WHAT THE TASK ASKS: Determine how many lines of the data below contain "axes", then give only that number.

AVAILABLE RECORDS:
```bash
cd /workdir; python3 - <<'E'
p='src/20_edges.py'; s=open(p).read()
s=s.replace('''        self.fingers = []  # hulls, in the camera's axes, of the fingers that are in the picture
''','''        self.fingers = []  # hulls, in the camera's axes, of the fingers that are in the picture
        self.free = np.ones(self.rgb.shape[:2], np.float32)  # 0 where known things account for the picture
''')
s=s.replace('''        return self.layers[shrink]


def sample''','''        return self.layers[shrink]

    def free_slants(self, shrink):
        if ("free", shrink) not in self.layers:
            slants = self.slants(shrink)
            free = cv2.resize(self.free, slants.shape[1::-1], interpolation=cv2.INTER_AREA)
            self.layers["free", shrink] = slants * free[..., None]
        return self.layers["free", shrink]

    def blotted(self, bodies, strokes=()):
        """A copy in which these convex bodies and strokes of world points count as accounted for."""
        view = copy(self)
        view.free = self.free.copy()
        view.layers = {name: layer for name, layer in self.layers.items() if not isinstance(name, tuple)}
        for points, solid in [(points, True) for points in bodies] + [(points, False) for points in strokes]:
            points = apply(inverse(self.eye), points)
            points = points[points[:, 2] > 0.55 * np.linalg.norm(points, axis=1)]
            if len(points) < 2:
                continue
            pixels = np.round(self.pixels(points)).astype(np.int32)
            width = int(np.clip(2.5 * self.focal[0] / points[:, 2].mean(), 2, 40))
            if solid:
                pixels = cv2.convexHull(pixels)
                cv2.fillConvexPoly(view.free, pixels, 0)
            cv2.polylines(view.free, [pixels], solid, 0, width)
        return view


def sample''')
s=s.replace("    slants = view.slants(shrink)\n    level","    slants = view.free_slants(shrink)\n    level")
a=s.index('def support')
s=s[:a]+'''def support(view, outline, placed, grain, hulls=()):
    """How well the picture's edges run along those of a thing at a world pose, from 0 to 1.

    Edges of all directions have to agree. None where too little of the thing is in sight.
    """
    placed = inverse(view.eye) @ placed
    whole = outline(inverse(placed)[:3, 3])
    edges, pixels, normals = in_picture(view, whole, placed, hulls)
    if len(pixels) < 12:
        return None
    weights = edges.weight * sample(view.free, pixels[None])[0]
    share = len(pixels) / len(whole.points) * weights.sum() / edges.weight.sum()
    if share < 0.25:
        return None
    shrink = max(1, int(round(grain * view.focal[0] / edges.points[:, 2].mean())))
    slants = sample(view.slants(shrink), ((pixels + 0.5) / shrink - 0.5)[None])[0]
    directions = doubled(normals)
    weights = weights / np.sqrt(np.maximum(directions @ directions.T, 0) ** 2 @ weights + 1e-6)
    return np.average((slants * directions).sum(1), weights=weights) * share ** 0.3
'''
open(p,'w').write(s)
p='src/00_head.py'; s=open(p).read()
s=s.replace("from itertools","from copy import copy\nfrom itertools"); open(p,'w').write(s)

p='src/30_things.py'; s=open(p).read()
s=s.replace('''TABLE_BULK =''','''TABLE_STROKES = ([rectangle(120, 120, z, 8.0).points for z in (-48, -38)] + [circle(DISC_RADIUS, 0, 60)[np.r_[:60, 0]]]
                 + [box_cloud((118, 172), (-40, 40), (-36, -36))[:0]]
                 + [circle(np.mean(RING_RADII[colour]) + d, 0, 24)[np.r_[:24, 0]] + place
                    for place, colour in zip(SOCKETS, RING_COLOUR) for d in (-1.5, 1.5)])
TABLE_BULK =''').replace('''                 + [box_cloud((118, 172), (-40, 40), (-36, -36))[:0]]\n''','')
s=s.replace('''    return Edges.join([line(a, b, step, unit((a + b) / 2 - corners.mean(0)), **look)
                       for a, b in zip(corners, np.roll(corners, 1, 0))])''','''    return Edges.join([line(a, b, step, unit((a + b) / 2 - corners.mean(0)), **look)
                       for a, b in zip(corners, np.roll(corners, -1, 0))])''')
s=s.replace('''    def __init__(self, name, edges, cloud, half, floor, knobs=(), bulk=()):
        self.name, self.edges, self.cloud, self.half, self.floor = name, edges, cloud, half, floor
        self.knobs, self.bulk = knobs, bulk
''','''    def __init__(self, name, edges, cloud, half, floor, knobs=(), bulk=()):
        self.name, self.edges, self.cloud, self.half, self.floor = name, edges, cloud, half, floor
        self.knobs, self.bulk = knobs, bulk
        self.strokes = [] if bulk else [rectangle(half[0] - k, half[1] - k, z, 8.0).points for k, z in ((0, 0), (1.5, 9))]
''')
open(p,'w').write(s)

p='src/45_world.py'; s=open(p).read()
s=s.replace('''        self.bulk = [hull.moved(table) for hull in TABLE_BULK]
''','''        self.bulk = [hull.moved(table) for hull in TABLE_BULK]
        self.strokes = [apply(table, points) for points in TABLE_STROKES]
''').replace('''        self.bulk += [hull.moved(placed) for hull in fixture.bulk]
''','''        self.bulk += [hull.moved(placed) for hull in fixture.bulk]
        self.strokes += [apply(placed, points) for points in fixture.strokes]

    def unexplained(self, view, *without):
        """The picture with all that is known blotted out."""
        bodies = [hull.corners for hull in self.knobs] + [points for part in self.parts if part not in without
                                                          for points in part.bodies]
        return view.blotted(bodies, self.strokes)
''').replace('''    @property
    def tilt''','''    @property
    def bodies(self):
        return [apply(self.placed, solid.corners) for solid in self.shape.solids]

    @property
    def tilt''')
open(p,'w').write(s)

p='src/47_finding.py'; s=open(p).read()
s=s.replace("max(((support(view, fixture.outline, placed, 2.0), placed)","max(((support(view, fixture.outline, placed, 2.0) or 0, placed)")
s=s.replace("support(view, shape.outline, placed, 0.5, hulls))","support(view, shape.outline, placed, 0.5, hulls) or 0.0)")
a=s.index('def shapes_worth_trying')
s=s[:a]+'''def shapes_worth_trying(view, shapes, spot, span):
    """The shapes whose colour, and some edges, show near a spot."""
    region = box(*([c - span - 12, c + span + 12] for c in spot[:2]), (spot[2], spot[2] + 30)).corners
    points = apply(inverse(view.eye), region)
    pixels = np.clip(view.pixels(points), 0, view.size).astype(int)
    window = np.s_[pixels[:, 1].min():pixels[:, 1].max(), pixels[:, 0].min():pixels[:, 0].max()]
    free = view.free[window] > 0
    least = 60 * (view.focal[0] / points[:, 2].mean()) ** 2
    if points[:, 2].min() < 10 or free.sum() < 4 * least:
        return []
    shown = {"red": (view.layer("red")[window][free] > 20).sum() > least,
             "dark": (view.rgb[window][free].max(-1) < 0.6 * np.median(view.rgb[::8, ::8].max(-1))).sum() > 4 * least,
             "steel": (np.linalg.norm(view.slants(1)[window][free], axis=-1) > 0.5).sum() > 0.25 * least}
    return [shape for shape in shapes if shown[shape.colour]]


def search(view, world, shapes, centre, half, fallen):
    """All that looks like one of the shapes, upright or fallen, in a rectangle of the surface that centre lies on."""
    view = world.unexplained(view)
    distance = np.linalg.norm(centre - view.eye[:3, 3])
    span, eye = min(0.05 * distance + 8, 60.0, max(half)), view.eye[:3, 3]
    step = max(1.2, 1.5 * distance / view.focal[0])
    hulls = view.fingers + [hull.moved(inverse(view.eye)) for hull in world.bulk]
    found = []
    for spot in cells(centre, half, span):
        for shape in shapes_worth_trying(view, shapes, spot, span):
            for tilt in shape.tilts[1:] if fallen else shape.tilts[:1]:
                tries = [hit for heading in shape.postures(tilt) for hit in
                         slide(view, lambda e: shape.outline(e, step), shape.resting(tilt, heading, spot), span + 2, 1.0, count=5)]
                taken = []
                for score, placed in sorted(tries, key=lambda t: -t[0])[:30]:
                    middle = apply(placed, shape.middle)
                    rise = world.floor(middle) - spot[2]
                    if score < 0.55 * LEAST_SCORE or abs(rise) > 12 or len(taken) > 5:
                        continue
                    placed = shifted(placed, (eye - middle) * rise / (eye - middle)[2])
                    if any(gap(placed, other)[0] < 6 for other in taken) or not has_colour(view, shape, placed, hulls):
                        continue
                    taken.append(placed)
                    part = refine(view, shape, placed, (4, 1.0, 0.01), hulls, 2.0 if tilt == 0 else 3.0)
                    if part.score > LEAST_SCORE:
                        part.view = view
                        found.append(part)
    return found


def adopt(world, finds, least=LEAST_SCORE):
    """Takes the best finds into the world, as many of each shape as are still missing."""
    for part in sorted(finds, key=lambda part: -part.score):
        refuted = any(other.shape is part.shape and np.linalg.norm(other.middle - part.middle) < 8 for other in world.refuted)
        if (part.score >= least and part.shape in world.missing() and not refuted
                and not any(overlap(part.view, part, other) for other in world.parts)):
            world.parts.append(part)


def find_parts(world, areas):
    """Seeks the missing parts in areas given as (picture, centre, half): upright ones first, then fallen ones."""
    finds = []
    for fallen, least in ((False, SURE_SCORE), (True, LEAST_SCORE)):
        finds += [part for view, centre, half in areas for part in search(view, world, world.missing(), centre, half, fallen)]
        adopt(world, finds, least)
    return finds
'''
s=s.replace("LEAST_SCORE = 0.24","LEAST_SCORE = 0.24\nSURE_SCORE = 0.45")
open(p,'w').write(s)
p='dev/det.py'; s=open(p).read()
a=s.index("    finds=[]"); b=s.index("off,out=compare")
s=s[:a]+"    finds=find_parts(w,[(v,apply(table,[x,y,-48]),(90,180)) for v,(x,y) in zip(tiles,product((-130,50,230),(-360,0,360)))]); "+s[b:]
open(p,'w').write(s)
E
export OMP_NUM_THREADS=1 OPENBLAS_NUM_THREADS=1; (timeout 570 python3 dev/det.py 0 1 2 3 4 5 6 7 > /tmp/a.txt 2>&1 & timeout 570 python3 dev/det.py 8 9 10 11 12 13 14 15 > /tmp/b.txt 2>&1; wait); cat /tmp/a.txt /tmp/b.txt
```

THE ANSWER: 2